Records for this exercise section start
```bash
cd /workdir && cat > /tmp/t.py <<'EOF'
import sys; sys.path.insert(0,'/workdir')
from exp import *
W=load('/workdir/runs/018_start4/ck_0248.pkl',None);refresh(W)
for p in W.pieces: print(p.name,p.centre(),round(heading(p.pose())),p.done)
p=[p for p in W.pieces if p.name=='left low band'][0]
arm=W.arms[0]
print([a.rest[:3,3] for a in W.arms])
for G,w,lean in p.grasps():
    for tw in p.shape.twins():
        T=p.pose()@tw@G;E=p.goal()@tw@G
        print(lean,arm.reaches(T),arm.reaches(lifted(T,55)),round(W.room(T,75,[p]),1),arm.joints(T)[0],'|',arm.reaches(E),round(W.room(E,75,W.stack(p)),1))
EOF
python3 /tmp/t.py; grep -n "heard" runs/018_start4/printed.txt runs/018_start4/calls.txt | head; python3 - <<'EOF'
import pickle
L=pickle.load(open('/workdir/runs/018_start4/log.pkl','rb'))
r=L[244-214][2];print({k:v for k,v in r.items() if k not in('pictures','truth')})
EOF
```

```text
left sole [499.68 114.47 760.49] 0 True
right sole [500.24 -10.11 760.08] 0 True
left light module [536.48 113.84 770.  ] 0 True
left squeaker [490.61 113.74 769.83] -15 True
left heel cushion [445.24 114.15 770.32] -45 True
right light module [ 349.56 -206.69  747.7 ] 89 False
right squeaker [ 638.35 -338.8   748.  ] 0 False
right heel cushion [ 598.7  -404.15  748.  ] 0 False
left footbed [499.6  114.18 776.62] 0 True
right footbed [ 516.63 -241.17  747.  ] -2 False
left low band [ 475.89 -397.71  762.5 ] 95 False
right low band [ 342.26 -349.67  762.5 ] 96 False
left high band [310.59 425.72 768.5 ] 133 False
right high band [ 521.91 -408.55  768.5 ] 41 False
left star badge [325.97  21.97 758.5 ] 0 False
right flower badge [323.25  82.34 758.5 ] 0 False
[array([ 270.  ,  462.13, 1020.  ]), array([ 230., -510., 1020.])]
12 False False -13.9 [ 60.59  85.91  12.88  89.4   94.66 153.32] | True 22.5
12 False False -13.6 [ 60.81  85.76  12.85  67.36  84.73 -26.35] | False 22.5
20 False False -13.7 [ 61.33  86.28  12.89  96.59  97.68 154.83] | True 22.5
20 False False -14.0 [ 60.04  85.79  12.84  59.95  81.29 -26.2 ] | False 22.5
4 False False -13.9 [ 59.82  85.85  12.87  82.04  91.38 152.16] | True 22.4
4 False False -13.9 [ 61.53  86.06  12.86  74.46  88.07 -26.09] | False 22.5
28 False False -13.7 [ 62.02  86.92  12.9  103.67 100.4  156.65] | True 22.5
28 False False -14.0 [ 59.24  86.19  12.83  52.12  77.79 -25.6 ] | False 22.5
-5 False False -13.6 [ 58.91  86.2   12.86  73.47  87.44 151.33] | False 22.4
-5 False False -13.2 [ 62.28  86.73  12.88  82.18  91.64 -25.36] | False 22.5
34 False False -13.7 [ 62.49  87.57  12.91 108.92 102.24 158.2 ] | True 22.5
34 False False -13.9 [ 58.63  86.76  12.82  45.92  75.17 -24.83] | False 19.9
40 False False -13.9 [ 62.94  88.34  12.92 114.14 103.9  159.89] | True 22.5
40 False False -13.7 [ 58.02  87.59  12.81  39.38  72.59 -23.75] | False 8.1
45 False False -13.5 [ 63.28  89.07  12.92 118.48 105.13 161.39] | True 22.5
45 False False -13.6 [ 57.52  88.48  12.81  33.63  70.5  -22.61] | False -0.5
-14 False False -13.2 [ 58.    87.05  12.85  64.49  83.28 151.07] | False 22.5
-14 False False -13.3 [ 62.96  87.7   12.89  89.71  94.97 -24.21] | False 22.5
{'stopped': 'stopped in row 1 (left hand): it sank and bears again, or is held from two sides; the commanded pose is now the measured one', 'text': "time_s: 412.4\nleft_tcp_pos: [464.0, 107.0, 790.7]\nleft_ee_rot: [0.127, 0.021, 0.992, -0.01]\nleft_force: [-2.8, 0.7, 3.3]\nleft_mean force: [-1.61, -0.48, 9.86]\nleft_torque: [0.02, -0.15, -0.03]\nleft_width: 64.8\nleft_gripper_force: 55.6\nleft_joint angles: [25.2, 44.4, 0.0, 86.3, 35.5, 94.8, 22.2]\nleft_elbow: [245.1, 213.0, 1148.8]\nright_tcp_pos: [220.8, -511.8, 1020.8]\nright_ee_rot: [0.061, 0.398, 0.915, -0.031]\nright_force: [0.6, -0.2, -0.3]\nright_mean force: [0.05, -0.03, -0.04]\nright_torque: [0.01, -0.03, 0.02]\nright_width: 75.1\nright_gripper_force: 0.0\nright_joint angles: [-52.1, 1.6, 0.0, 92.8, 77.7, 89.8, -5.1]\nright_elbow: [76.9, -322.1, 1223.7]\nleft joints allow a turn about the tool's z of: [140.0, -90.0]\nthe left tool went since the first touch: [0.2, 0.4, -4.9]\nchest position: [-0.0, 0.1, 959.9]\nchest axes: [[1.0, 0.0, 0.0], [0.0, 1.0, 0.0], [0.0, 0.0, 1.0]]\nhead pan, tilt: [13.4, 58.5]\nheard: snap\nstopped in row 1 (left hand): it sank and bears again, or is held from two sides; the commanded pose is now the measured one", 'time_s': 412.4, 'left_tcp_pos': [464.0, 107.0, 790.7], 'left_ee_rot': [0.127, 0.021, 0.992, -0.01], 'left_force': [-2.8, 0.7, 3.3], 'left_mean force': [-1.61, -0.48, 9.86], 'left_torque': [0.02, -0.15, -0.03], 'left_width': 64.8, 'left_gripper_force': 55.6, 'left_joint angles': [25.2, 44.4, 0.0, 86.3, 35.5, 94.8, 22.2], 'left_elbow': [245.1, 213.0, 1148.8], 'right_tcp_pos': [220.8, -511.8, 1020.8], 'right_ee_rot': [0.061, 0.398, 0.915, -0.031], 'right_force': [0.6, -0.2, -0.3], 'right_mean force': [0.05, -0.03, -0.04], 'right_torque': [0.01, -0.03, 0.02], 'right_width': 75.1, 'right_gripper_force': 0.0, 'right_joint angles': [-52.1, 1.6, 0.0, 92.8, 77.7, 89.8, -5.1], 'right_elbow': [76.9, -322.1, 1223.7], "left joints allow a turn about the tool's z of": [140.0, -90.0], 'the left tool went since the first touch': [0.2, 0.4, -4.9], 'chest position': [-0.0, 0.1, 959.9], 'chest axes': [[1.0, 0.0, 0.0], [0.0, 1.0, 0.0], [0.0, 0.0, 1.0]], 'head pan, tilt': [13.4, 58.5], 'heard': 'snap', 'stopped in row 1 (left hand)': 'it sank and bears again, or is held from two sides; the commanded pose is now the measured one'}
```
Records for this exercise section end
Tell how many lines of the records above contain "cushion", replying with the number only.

2